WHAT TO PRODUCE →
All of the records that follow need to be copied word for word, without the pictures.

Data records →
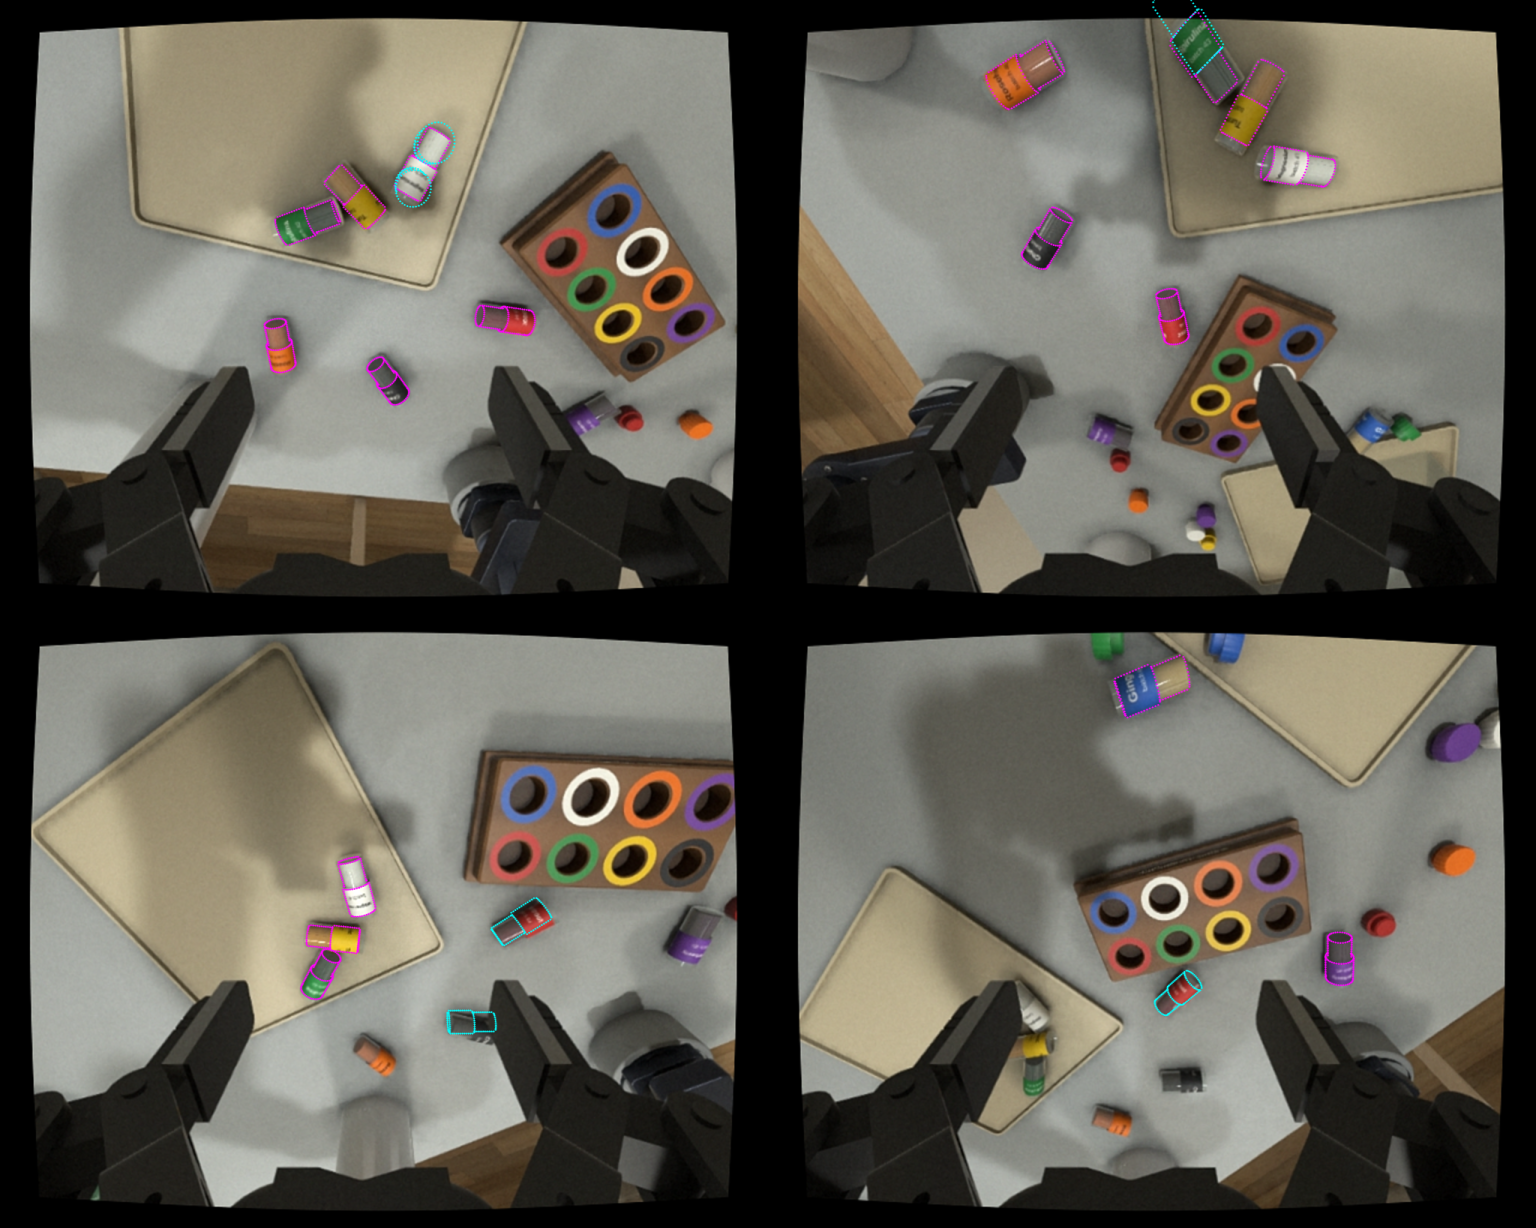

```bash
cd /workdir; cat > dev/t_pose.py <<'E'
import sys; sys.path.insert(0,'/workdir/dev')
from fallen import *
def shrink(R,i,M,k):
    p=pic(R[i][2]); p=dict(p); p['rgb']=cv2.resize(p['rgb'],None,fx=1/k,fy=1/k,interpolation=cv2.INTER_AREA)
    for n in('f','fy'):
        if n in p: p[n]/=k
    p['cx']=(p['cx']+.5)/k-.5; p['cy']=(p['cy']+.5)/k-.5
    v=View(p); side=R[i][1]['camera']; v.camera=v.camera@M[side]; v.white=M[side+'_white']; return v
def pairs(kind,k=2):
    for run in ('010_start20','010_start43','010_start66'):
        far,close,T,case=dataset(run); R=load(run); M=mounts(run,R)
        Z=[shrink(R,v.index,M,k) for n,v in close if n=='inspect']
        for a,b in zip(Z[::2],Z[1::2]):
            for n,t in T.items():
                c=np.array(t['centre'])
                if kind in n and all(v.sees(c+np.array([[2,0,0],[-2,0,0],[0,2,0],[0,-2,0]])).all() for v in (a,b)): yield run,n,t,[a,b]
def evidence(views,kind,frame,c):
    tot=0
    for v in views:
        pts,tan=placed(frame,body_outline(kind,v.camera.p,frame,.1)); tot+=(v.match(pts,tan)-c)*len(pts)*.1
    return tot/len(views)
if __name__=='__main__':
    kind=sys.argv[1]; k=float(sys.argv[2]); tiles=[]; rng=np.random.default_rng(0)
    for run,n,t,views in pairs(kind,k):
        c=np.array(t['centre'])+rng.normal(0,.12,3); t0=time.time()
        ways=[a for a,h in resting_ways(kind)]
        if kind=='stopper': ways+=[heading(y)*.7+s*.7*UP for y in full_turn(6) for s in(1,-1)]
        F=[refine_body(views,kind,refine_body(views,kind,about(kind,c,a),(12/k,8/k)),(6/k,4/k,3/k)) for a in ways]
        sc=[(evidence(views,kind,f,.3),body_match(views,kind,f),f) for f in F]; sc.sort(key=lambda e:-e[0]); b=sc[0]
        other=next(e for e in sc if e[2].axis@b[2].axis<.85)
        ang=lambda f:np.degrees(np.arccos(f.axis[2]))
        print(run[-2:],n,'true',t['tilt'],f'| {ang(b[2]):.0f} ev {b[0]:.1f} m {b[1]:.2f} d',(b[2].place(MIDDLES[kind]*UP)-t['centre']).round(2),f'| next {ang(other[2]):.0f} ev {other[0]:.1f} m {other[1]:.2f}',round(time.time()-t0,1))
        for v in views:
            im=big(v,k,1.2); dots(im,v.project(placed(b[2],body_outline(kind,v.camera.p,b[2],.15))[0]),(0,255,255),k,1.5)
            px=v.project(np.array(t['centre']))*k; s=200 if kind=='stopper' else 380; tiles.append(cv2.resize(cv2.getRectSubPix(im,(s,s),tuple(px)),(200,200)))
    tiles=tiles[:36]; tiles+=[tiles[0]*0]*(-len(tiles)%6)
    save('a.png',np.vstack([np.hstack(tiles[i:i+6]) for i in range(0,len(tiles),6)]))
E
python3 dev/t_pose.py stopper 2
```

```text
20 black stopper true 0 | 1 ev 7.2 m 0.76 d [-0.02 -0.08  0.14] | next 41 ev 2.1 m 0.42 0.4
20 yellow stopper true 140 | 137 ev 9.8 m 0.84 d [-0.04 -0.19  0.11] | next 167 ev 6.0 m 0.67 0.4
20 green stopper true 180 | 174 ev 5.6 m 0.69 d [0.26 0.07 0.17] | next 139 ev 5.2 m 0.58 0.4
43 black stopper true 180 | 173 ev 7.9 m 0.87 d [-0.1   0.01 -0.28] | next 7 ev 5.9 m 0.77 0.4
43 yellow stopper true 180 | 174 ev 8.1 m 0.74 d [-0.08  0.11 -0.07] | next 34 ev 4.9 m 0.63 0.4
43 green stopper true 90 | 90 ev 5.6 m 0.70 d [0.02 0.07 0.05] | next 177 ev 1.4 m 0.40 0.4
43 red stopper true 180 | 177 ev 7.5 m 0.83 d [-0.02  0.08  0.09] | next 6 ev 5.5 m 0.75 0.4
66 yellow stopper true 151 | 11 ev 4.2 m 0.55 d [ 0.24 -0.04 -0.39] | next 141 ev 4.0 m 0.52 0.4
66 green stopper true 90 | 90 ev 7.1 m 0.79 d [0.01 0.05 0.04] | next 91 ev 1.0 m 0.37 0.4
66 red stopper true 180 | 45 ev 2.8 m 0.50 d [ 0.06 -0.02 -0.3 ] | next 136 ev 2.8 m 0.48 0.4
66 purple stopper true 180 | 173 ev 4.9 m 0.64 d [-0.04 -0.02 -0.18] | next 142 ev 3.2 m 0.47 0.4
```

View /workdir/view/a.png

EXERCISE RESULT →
```bash
cd /workdir; cat > dev/t_pose.py <<'E'
import sys; sys.path.insert(0,'/workdir/dev')
from fallen import *
def shrink(R,i,M,k):
    p=pic(R[i][2]); p=dict(p); p['rgb']=cv2.resize(p['rgb'],None,fx=1/k,fy=1/k,interpolation=cv2.INTER_AREA)
    for n in('f','fy'):
        if n in p: p[n]/=k
    p['cx']=(p['cx']+.5)/k-.5; p['cy']=(p['cy']+.5)/k-.5
    v=View(p); side=R[i][1]['camera']; v.camera=v.camera@M[side]; v.white=M[side+'_white']; return v
def pairs(kind,k=2):
    for run in ('010_start20','010_start43','010_start66'):
        far,close,T,case=dataset(run); R=load(run); M=mounts(run,R)
        Z=[shrink(R,v.index,M,k) for n,v in close if n=='inspect']
        for a,b in zip(Z[::2],Z[1::2]):
            for n,t in T.items():
                c=np.array(t['centre'])
                if kind in n and all(v.sees(c+np.array([[2,0,0],[-2,0,0],[0,2,0],[0,-2,0]])).all() for v in (a,b)): yield run,n,t,[a,b]
def evidence(views,kind,frame,c):
    tot=0
    for v in views:
        pts,tan=placed(frame,body_outline(kind,v.camera.p,frame,.1)); tot+=(v.match(pts,tan)-c)*len(pts)*.1
    return tot/len(views)
if __name__=='__main__':
    kind=sys.argv[1]; k=float(sys.argv[2]); tiles=[]; rng=np.random.default_rng(0)
    for run,n,t,views in pairs(kind,k):
        c=np.array(t['centre'])+rng.normal(0,.12,3); t0=time.time()
        ways=[a for a,h in resting_ways(kind)]
        if kind=='stopper': ways+=[heading(y)*.7+s*.7*UP for y in full_turn(6) for s in(1,-1)]
        F=[refine_body(views,kind,refine_body(views,kind,about(kind,c,a),(12/k,8/k)),(6/k,4/k,3/k)) for a in ways]
        sc=[(evidence(views,kind,f,.3),body_match(views,kind,f),f) for f in F]; sc.sort(key=lambda e:-e[0]); b=sc[0]
        other=next(e for e in sc if e[2].axis@b[2].axis<.85)
        ang=lambda f:np.degrees(np.arccos(f.axis[2]))
        print(run[-2:],n,'true',t['tilt'],f'| {ang(b[2]):.0f} ev {b[0]:.1f} m {b[1]:.2f} d',(b[2].place(MIDDLES[kind]*UP)-t['centre']).round(2),f'| next {ang(other[2]):.0f} ev {other[0]:.1f} m {other[1]:.2f}',round(time.time()-t0,1))
        for v in views:
            im=big(v,k,1.2); dots(im,v.project(placed(b[2],body_outline(kind,v.camera.p,b[2],.15))[0]),(0,255,255),k,1.5)
            px=v.project(np.array(t['centre']))*k; s=200 if kind=='stopper' else 380; tiles.append(cv2.resize(cv2.getRectSubPix(im,(s,s),tuple(px)),(200,200)))
    tiles=tiles[:36]; tiles+=[tiles[0]*0]*(-len(tiles)%6)
    save('a.png',np.vstack([np.hstack(tiles[i:i+6]) for i in range(0,len(tiles),6)]))
E
python3 dev/t_pose.py stopper 2
```

```text
20 black stopper true 0 | 1 ev 7.2 m 0.76 d [-0.02 -0.08  0.14] | next 41 ev 2.1 m 0.42 0.4
20 yellow stopper true 140 | 137 ev 9.8 m 0.84 d [-0.04 -0.19  0.11] | next 167 ev 6.0 m 0.67 0.4
20 green stopper true 180 | 174 ev 5.6 m 0.69 d [0.26 0.07 0.17] | next 139 ev 5.2 m 0.58 0.4
43 black stopper true 180 | 173 ev 7.9 m 0.87 d [-0.1   0.01 -0.28] | next 7 ev 5.9 m 0.77 0.4
43 yellow stopper true 180 | 174 ev 8.1 m 0.74 d [-0.08  0.11 -0.07] | next 34 ev 4.9 m 0.63 0.4
43 green stopper true 90 | 90 ev 5.6 m 0.70 d [0.02 0.07 0.05] | next 177 ev 1.4 m 0.40 0.4
43 red stopper true 180 | 177 ev 7.5 m 0.83 d [-0.02  0.08  0.09] | next 6 ev 5.5 m 0.75 0.4
66 yellow stopper true 151 | 11 ev 4.2 m 0.55 d [ 0.24 -0.04 -0.39] | next 141 ev 4.0 m 0.52 0.4
66 green stopper true 90 | 90 ev 7.1 m 0.79 d [0.01 0.05 0.04] | next 91 ev 1.0 m 0.37 0.4
66 red stopper true 180 | 45 ev 2.8 m 0.50 d [ 0.06 -0.02 -0.3 ] | next 136 ev 2.8 m 0.48 0.4
66 purple stopper true 180 | 173 ev 4.9 m 0.64 d [-0.04 -0.02 -0.18] | next 142 ev 3.2 m 0.47 0.4
```

View /workdir/view/a.png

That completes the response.